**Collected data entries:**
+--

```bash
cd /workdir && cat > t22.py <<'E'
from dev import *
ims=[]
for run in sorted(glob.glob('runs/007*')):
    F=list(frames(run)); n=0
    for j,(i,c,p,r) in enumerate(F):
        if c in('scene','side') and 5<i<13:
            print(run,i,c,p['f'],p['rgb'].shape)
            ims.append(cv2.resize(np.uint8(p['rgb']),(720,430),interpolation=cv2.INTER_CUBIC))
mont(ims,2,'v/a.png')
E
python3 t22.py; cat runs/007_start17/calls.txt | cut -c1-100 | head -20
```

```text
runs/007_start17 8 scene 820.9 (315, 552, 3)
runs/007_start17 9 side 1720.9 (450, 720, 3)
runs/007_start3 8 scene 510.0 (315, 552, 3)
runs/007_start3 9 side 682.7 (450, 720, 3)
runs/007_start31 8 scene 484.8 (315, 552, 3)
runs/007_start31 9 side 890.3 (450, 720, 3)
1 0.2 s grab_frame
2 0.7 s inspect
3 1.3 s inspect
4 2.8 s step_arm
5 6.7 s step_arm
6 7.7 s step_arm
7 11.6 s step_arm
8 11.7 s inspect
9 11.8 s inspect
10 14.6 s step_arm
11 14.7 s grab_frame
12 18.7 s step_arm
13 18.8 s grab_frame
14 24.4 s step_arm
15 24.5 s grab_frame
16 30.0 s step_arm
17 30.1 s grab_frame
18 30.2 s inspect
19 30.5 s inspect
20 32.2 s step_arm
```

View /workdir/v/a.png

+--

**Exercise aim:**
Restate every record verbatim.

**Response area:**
```bash
cd /workdir && cat > t22.py <<'E'
from dev import *
ims=[]
for run in sorted(glob.glob('runs/007*')):
    F=list(frames(run)); n=0
    for j,(i,c,p,r) in enumerate(F):
        if c in('scene','side') and 5<i<13:
            print(run,i,c,p['f'],p['rgb'].shape)
            ims.append(cv2.resize(np.uint8(p['rgb']),(720,430),interpolation=cv2.INTER_CUBIC))
mont(ims,2,'v/a.png')
E
python3 t22.py; cat runs/007_start17/calls.txt | cut -c1-100 | head -20
```

```text
runs/007_start17 8 scene 820.9 (315, 552, 3)
runs/007_start17 9 side 1720.9 (450, 720, 3)
runs/007_start3 8 scene 510.0 (315, 552, 3)
runs/007_start3 9 side 682.7 (450, 720, 3)
runs/007_start31 8 scene 484.8 (315, 552, 3)
runs/007_start31 9 side 890.3 (450, 720, 3)
1 0.2 s grab_frame
2 0.7 s inspect
3 1.3 s inspect
4 2.8 s step_arm
5 6.7 s step_arm
6 7.7 s step_arm
7 11.6 s step_arm
8 11.7 s inspect
9 11.8 s inspect
10 14.6 s step_arm
11 14.7 s grab_frame
12 18.7 s step_arm
13 18.8 s grab_frame
14 24.4 s step_arm
15 24.5 s grab_frame
16 30.0 s step_arm
17 30.1 s grab_frame
18 30.2 s inspect
19 30.5 s inspect
20 32.2 s step_arm
```

View /workdir/v/a.png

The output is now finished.